İyileşememek gibi bir derdim var. Bu kadar çabaladıktan sonra neden iyileşemiyorum? Hayal kırıklığı akabinde isyanı getiriyor. Derdime her türlü çareyi araştırdım buldum. Herkeslerde işe yaradı. Neden bende işe yaramıyor?
Çok geç anladım bazı şeyleri. Fizyolojimi ruhumdan ayrı bir şey sandım. Ruhumun hastalıklarını bedenimin çektiğini ayırt etmem, hastalıklarımla ciddi ciddi uğraşmaya başlayıp, her yolu deneyip, iyileşemeyince isyan ettiğim döneme denk geldi.
Her sabah içtiğim çiğ patates suyundan iyileşemeyen midem sancıdıkça öncelerini ne olduğunu anlamadım. Sonra fark ettim ki gece rüyalarımda huzursuz ve kaygılı olduğum için midemi kasıyormuşum. Rüyaları çalışınca biraz rahatladım.
Bağırsaklarım iyileşmemek için hangi ruhsal kısgacımın pençesinde acaba?
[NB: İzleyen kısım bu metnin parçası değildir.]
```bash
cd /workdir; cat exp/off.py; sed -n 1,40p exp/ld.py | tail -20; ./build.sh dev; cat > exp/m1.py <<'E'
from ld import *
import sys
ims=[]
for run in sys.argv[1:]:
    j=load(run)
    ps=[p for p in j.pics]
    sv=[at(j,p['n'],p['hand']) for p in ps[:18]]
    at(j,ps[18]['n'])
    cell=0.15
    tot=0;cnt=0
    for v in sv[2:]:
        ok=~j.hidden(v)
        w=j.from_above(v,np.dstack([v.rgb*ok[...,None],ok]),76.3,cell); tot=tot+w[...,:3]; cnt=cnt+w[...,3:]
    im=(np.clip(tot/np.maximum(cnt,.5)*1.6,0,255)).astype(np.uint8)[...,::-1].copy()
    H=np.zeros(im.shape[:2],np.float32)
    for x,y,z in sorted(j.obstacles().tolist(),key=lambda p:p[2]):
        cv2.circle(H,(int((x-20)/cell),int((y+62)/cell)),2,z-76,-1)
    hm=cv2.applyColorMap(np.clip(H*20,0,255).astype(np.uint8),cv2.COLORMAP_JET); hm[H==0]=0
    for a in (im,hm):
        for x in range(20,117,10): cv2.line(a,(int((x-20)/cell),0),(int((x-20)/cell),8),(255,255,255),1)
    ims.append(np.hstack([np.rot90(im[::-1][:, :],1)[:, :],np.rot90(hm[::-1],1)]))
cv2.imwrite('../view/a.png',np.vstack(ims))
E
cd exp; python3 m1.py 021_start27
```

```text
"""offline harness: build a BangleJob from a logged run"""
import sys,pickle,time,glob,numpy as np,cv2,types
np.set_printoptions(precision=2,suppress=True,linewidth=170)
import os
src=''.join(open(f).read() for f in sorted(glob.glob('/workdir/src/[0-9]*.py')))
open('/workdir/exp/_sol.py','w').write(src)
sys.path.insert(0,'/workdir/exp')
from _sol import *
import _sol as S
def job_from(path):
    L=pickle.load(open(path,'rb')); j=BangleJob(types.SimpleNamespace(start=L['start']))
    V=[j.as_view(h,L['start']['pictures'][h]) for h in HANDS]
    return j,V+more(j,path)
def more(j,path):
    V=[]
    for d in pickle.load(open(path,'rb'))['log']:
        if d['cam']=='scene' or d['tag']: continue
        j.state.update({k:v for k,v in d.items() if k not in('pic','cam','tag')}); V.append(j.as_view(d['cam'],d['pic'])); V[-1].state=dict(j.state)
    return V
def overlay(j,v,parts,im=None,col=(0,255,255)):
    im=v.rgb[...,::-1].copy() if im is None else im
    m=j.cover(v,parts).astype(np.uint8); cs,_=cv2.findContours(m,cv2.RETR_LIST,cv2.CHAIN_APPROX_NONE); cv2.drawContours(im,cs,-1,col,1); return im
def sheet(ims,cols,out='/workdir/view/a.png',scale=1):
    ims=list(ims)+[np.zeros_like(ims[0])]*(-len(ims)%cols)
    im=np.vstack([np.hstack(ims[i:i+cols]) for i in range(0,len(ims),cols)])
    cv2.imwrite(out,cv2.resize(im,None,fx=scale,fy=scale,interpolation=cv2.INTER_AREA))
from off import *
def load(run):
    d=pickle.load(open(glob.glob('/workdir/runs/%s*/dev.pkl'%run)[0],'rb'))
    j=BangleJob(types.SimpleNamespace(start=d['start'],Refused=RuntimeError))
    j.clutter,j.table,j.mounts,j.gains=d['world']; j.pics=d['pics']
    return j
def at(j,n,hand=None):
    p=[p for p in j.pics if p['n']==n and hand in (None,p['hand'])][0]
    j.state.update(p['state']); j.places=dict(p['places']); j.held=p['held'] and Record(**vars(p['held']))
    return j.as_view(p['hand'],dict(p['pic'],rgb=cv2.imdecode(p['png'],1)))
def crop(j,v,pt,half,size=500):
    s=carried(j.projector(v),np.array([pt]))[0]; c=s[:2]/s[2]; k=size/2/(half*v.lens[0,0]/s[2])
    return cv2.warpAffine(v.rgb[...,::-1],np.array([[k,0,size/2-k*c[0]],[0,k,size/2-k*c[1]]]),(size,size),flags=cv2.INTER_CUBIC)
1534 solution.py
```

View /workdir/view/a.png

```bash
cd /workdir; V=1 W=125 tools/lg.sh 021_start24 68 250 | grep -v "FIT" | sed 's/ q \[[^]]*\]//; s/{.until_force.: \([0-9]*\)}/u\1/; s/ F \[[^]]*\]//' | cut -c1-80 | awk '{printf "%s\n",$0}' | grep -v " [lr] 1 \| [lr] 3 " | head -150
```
Bağırsaklarımı konuşturmak için gayet basit bir teknik uyguladım. Kendi bağırsaklarım oldum. Aldım karşıma kendimi. Başladım anlatmaya: "İşlemek istemiyorum. Çok kaygılıyım. Korkacak o kadar çok şeyim varki. Zamanı dondurdum. Zaman geçmesin. Ben işlemezsem zaman geçmez. Biriktirmem lazım. Yoksulum ben. Biriktirdiklerim bana lazım."
Bağırsaklarımın söyledikleri karşısında şok oldum. İki ana yasası vardı: 1. İşlemeyerek zamanı dondurduğuna inanıyordu. 2. Biriktirerek yoksuluğa çare bulduğuna inanıyordu.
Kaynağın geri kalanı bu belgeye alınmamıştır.